As Venezuela slides deeper into political and economic crisis, tanker owners face the unenviable task of managing their trading risks associated with state oil company Petroleos de Venezuela (PDVSA).

The so-called Bolivarian Revolution, started by the late President Hugo Chavez, is entering a new and perhaps its final chapter after the US-backed opposition leader Juan Guaido announced he would take over as interim president amid hyperinflation and widespread food and fuel shortages.

Now, much of the attention is on how Washington will seek to remove socialist President Nicolas Maduro, who is backed by China and Russia.

Tanker trades in Venezuela are set for turmoil ahead, the severity of which will depend on how oil markets react to the new US sanctions on PDVSA this week.

Turmoil ahead

Until now, the US-Venezuela tanker trade has been booming despite the worsening bilateral relationship, supporting demand for MR and LR1 product tankers, aframaxes and suezmaxes in the Caribbean.

ClipperData suggests US imports of Venezuelan crude amounted to 503,000 barrels per day (bpd) in 2018, compared with a multi-year low of 367,000 bpd in December 2017.

PDVSA hiked exports to the US Gulf, where its Houston-based subsidiary, Citgo, was often on the receiving end, as shipments to China and other countries tend to be for debt repayments.

The resilient flows came as Venezuela’s total crude exports fell to 1.12 million bpd last year, 40% lower than the 2015 average. The drop resulted from falling production: output at the Opec member is estimated to have tumbled to 1.34 million bpd last year from 1.91 million bpd in 2017.

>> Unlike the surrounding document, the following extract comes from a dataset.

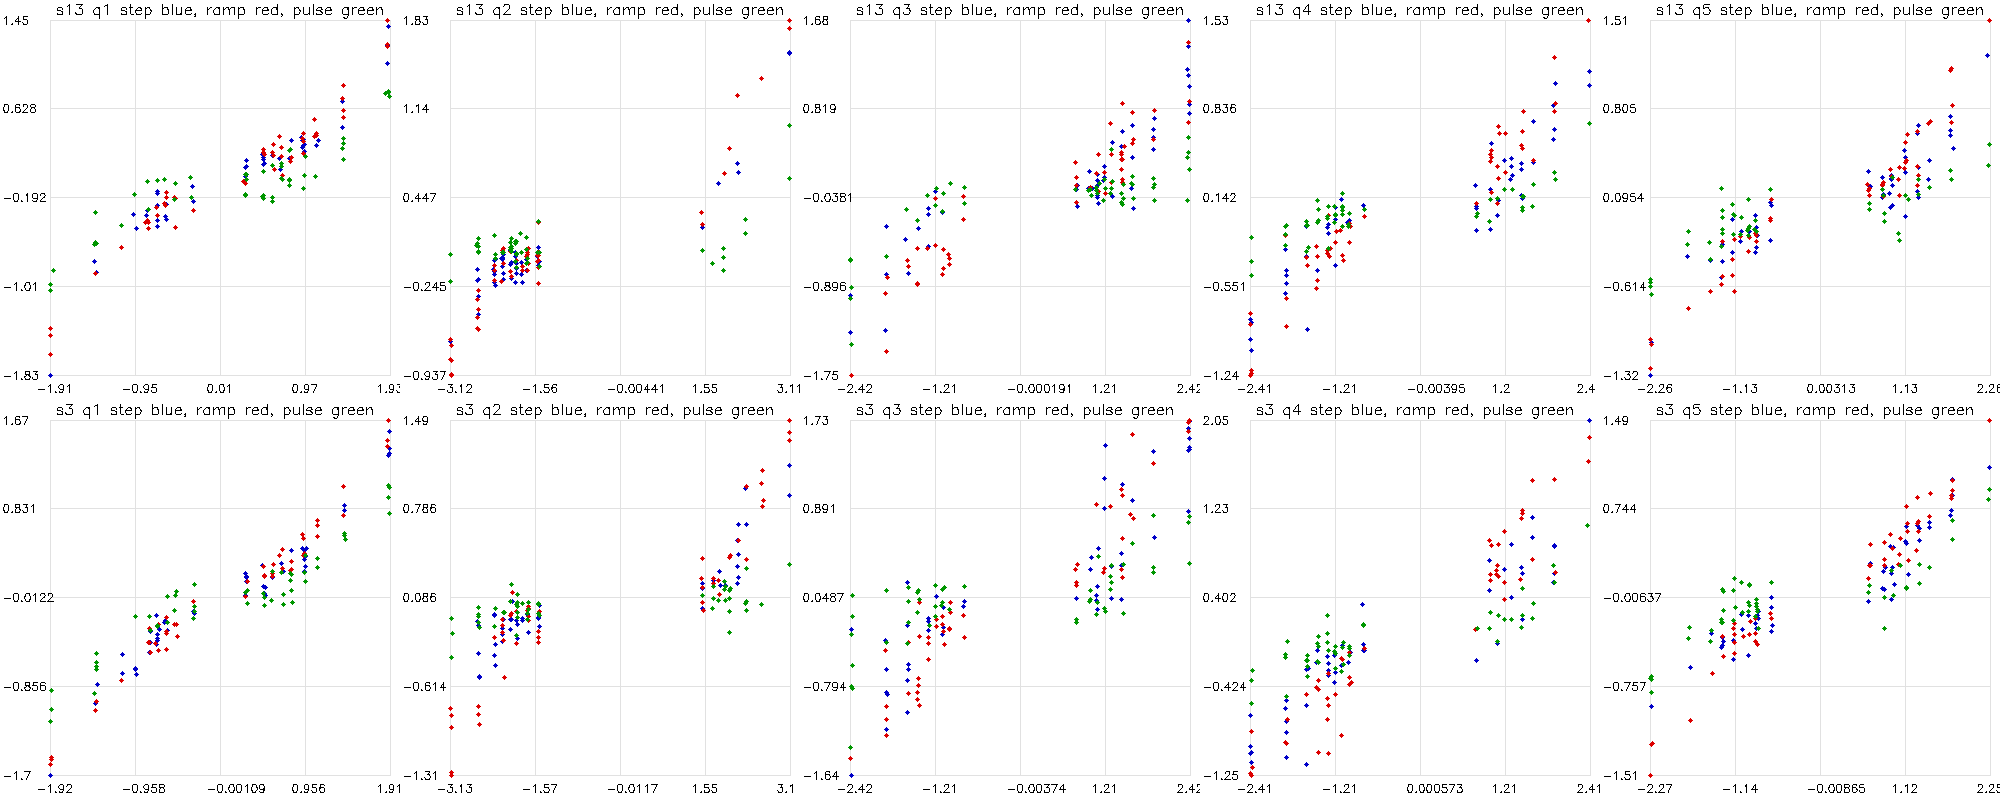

Meanwhile, PDVSA, which controls Venezuela’s oil industry, has struggled to maintain utilisation rates at its refineries due to depleting cash reserves. This has forced Venezuela to hike imports of naphtha, required as a diluent for its extra-heavy crude, as well as other light and middle distillates for domestic consumption.

Juan Guaido, the US-backed opposition leader of Venezuela, publicly announced he would take over as the country’s interim president amid hyperinflation and widespread food and fuel shortages Photo: Scanpix

Data from VesselsValue shows 155 clean tanker shipments from the US to Venezuela in 2018, a jump from 95 in 2017.

Much of those crude and product tanker trades are now in jeopardy, with the White House imposing strict sanctions on PDVSA as the first step to choke off the Maduro regime. Aside from banning US exports of diluents to Venezuela immediately, the US Treasury Department has required US entities to wind down their trading with PDVSA in the coming months.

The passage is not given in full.